Por Joaquín Fermandois
Investigador Colaborador del CEIUC
Se conmemoran los cien años de la Revolución Rusa, acontecimiento trágico que proyectó su sombra a todo el siglo XX. Al poco tiempo el experimento ruso -soviético- había fundado no solo una sociedad humana radicalmente nueva como ninguna revolución lo había antes alcanzado, sino también se creaba el comunismo de manera casi instantánea en Europa, en América y en una parte de Asia. Sabemos cómo también tuvo una presencia simultánea en Chile, por la irradiación, por vinculaciones directas y por una corriente favorable a esa perspectiva que existía desde el 1900.
Después de 1945, con el triunfo de Mao en China y que una parte del mundo intelectual y cultural viera inevitable o deseable a los sistemas surgidos como emulación o que fueron impuestos, muchos creían que su triunfo final en el mundo era necesario e irreversible, se les temiera o se les apeteciera. Se decía que la revolución había sido el resultado de un proceso imparable y se expresaba un mensaje codificado de que en eso consistía el futuro radiante de la humanidad.
Como en tantas cosas, en la revolución hubo lo inevitable y también mucho de azar.

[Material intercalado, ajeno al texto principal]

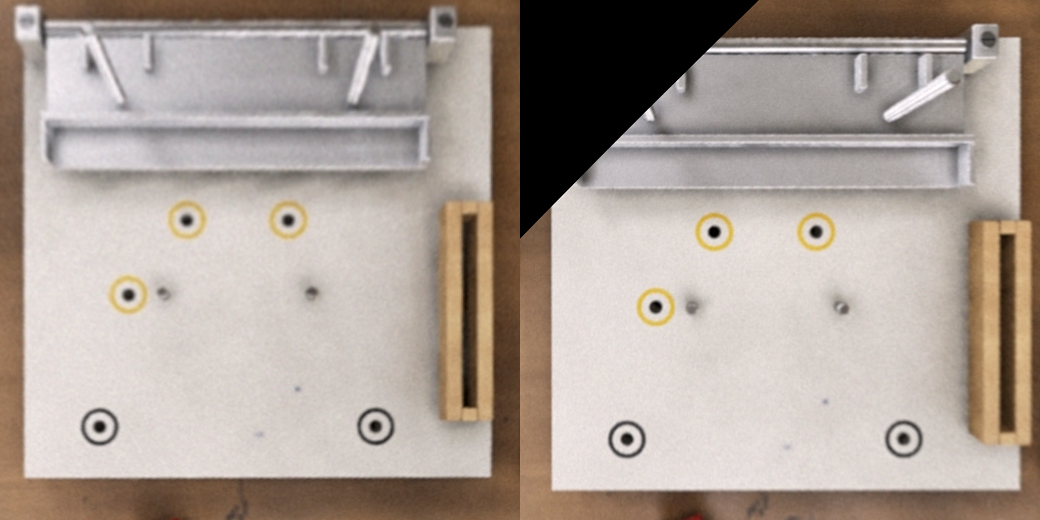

Era claro que Rusia desde fines del XIX iba a pasar por un período de convulsiones; el mismo progreso acelerado que experimentaba carcomía al sistema político. Quizás hasta el zarismo hubiese sobrevivido; Nicolás II podría haberse desempeñado bien en el siglo XVIII, en un medio donde no se cuestionaba su legitimidad; da la impresión de que hubiese sido un excelente monarca constitucional, como los de Europa Occidental en el siglo XX. Naufragó en el torbellino de la Primera Guerra Mundial.
Lo más decisivo, la guerra debilitó al ejército zarista por derrotas, desgaste y descontento. La revolución de febrero (fue en marzo, pero en Rusia se usaba otro calendario) expresó ese malestar y derrocó fácilmente a la monarquía. El gobierno provisional, encabezado por liberales y socialistas moderados, apoyó la "democratización" del ejército, lo que obviamente lo destruyó. El poder recayó en los grupos armados. Como dijo un dirigente revolucionario, "el gobierno tiene la responsabilidad pero carece de poder; nosotros tenemos el poder y ninguna responsabilidad". No cabía duda quién se tomaría el poder, los bolcheviques con Lenin en la revolución de octubre (noviembre, ídem). Construyeron la primera y más simbólica experiencia totalitaria del siglo XX, un colosal derroche de energía con sus creaciones y exterminios. El radicalismo ya estaba anunciado con el cruel asesinato de la familia imperial en 1918 y de todos sus acompañantes.
La sociedad soviética no fue creativa en nada que no estuviera en otra parte, aunque con mucha propaganda asumida como verdad por tanto intelectual crítico. Aparecía como una perfecta "aldea Potemkin" (el favorito de Catalina la Grande, se decía que prefabricaba aldeas perfectas para mostrar el progreso), una sociedad congelada en lo demás, y amurallada como todo sistema marxista, no para que no llegara nadie (nadie inmigraba), sino para que nadie saliera. Para mí, lo más decisivo es que hasta el mismo pensamiento marxista fue aniquilado. Una vez derrumbado el régimen, la Rusia de Putin corresponde al nacionalismo más extremo del zarismo, desprovisto de la gracia de este último.
Se puede decir que sin la revolución de octubre hubiéramos tenido la misma historia ideológica a lo largo del siglo XX. Existía un marxismo revolucionario antes de 1914, así como las otras expresiones propias a esta era, al menos en germen. El triunfo de Lenin, sin embargo, le daría rostro y desgarro a todo el globo en el siglo de las guerras mundiales y de la Guerra Fría.